A NOVELA É UMA NOVELA.
O
formato das novelas era
frequentemente motivo de gozação por
parte da imprensa especializada. René Bittencourt em sua seção Feira de
Amostras num exemplar da Revista do Rádio
de 1956 escreve:
ELÁSTICO – Espelhinho encantado, há no mundo alguma coisa que espiche
mais que eu?
ESPELHINHO- Há sim meu nego! No rádio, as novelas esticam tanto os
capítulos que chegam a esticar os nervos dos ouvintes !
ESPELHINHO – Se há ? Há sim, globinho! No rádio há tantas coisas “maiores” que faz pena!

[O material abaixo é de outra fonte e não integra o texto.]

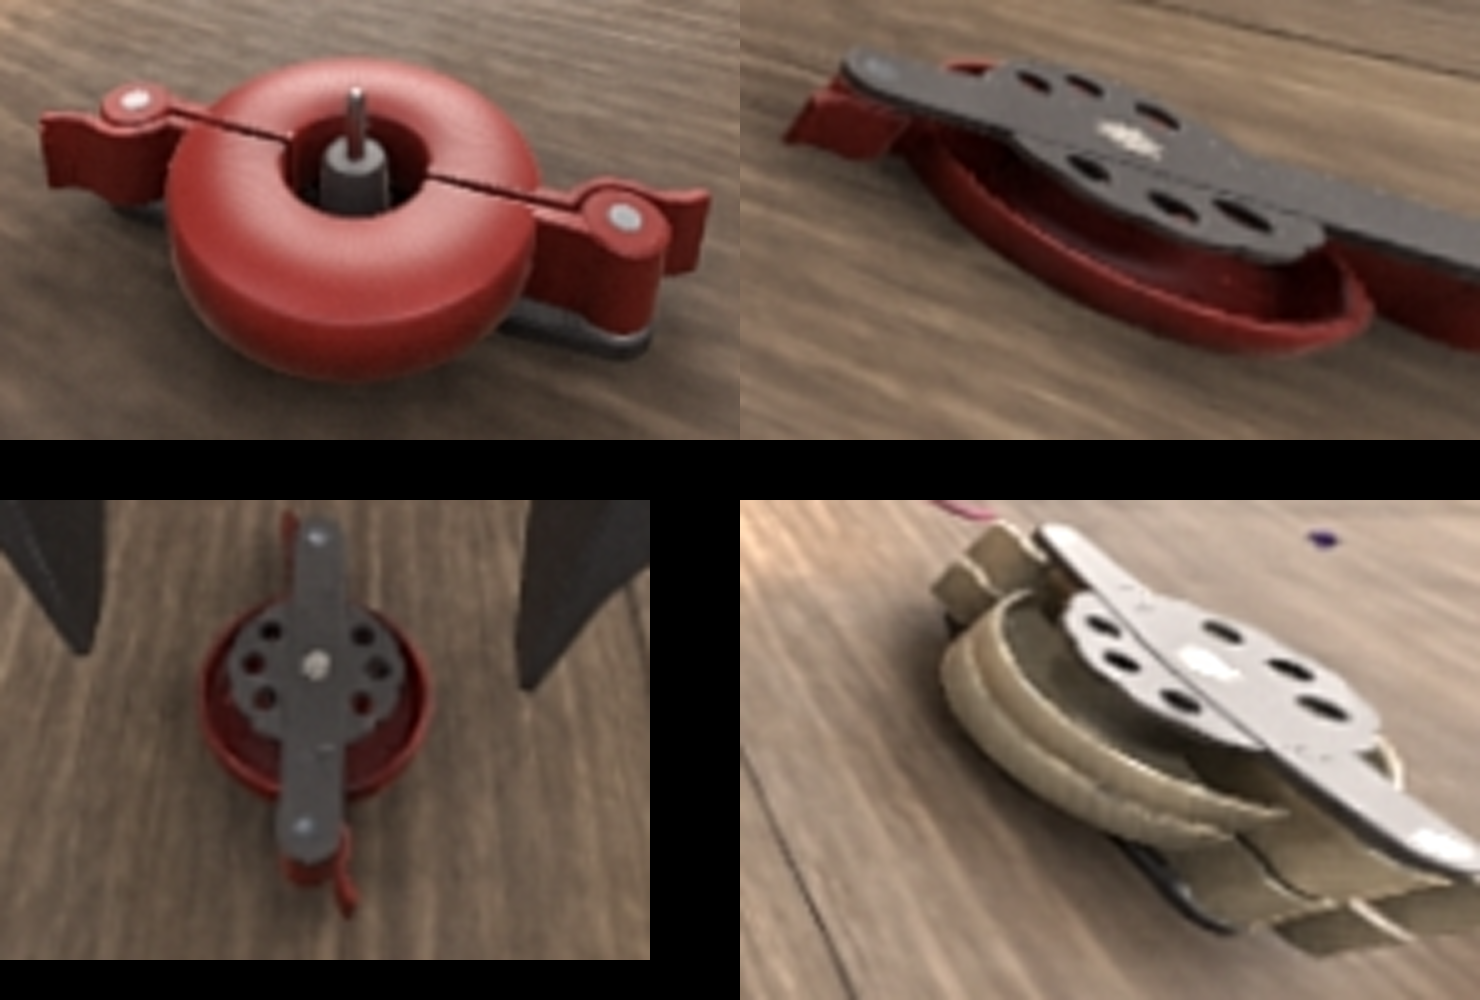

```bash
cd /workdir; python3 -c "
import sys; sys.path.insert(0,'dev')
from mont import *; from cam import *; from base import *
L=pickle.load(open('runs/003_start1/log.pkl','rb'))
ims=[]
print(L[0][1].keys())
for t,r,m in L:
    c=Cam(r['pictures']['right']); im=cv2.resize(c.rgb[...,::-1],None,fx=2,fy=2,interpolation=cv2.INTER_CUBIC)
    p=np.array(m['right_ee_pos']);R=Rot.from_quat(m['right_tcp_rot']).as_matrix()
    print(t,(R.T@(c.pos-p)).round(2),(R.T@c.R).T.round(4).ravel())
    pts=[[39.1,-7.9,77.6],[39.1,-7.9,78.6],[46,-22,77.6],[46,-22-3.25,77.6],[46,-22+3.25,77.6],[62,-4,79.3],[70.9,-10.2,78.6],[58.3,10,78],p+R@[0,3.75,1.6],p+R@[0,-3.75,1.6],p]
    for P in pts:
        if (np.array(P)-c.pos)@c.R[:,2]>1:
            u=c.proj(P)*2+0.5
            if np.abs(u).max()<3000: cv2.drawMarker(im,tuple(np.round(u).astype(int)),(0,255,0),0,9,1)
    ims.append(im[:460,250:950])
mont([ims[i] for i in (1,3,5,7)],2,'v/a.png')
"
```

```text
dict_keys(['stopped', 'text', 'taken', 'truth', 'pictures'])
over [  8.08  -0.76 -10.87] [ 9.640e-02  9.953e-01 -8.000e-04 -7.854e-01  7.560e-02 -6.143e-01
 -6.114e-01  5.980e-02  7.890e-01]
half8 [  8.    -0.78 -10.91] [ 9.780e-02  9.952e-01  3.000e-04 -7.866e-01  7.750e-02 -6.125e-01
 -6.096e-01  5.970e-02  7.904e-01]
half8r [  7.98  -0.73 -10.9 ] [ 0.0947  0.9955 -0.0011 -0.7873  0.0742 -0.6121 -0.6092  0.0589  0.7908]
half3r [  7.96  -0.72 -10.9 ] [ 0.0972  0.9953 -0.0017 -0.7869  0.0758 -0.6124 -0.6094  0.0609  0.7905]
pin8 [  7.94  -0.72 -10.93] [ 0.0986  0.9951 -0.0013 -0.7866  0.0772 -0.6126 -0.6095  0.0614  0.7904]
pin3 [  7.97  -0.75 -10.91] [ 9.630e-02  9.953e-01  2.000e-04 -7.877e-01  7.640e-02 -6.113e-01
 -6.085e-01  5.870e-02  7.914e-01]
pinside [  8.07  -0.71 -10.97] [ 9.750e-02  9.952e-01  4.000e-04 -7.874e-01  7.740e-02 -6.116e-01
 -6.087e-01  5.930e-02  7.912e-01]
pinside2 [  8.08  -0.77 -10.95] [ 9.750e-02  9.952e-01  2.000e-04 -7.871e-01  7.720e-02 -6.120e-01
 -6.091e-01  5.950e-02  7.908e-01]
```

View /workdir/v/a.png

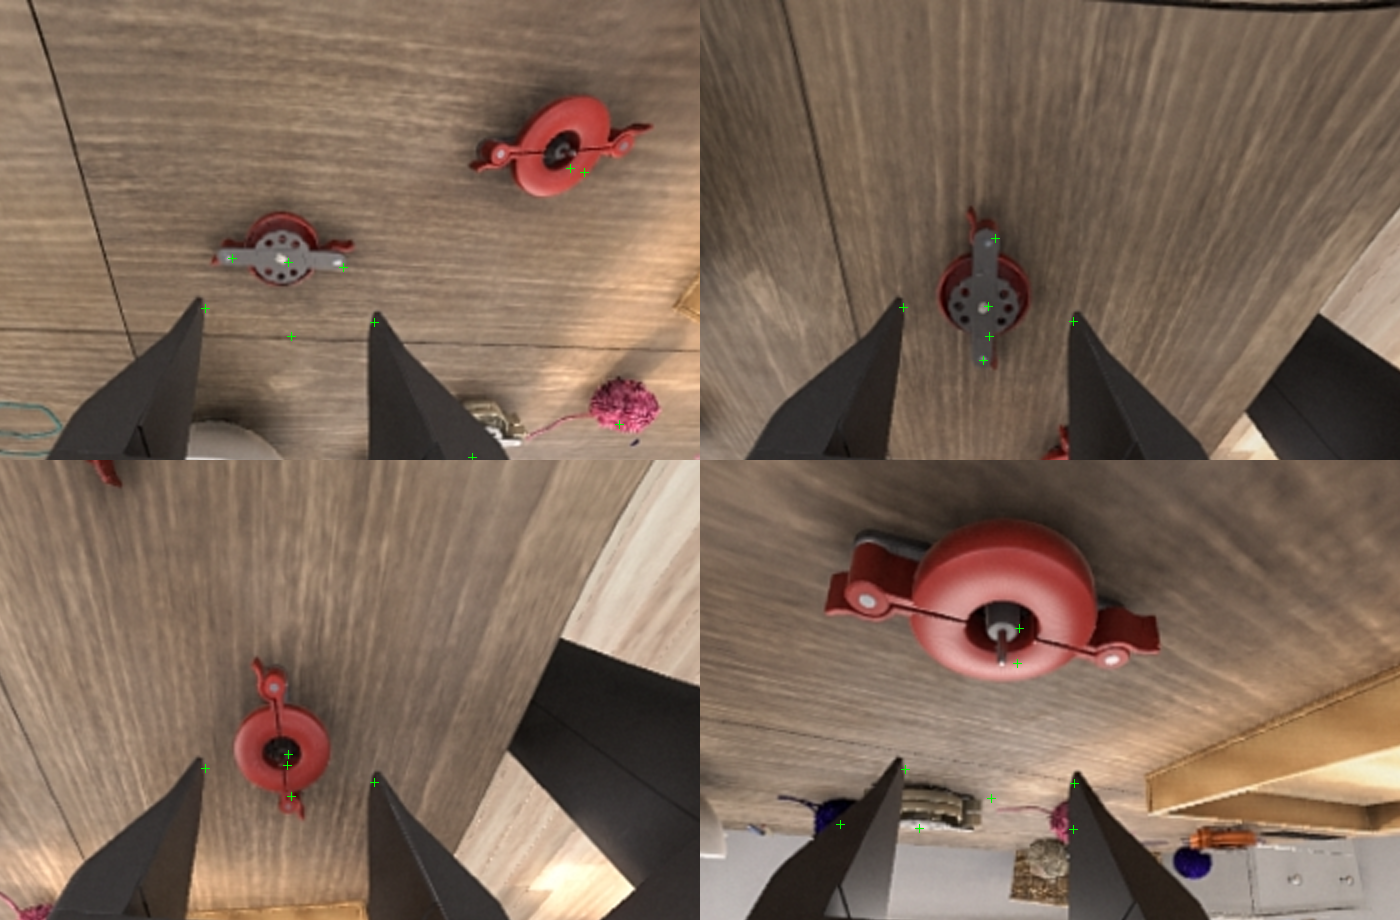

É ainda René Bittencourt na mesma seção “Feira de Amostras na Revista do
Rádio de 25 de setembro de 1954 quem escreve:
Aqui jaz Mané Coutinho.
Vivo escrevia novelas. Coitado...
morreu sozinho.
Não teve choro nem velas.
No Jornal das Moças de 11 de
dezembro de 1952, a famosa atriz da Nacional, Suzi Kirby, que além de humorista
era fluente em inglês e colaborava na tradução de textos para a emissora,
conhecida por sua irreverência, ao responder a uma pergunta do entrevistador
sobre se já havia trabalho em novelas, disparou:
- Deus me livre. Eu faço até comício contra as novelas!
Suzi Kirb, aqui ao lado da grande atriz Henriette Morinau.
Suzi era casada com o ator Delorges Caminha.
Informação do pesquisador Osmar Frazão.
E finalmente outra citação para mostrar a implicância da imprensa para com as radionovelas: Revista do Rádio de 1950
publicava a seguinte notícia com texto
de Borelli Filho.
Amaral
Gurgel já escreveu mais de oitenta novelas em toda a sua vida. Isto lhe rendeu
dinheiro suficiente para realizar um grande sonho: comprar uma farmácia.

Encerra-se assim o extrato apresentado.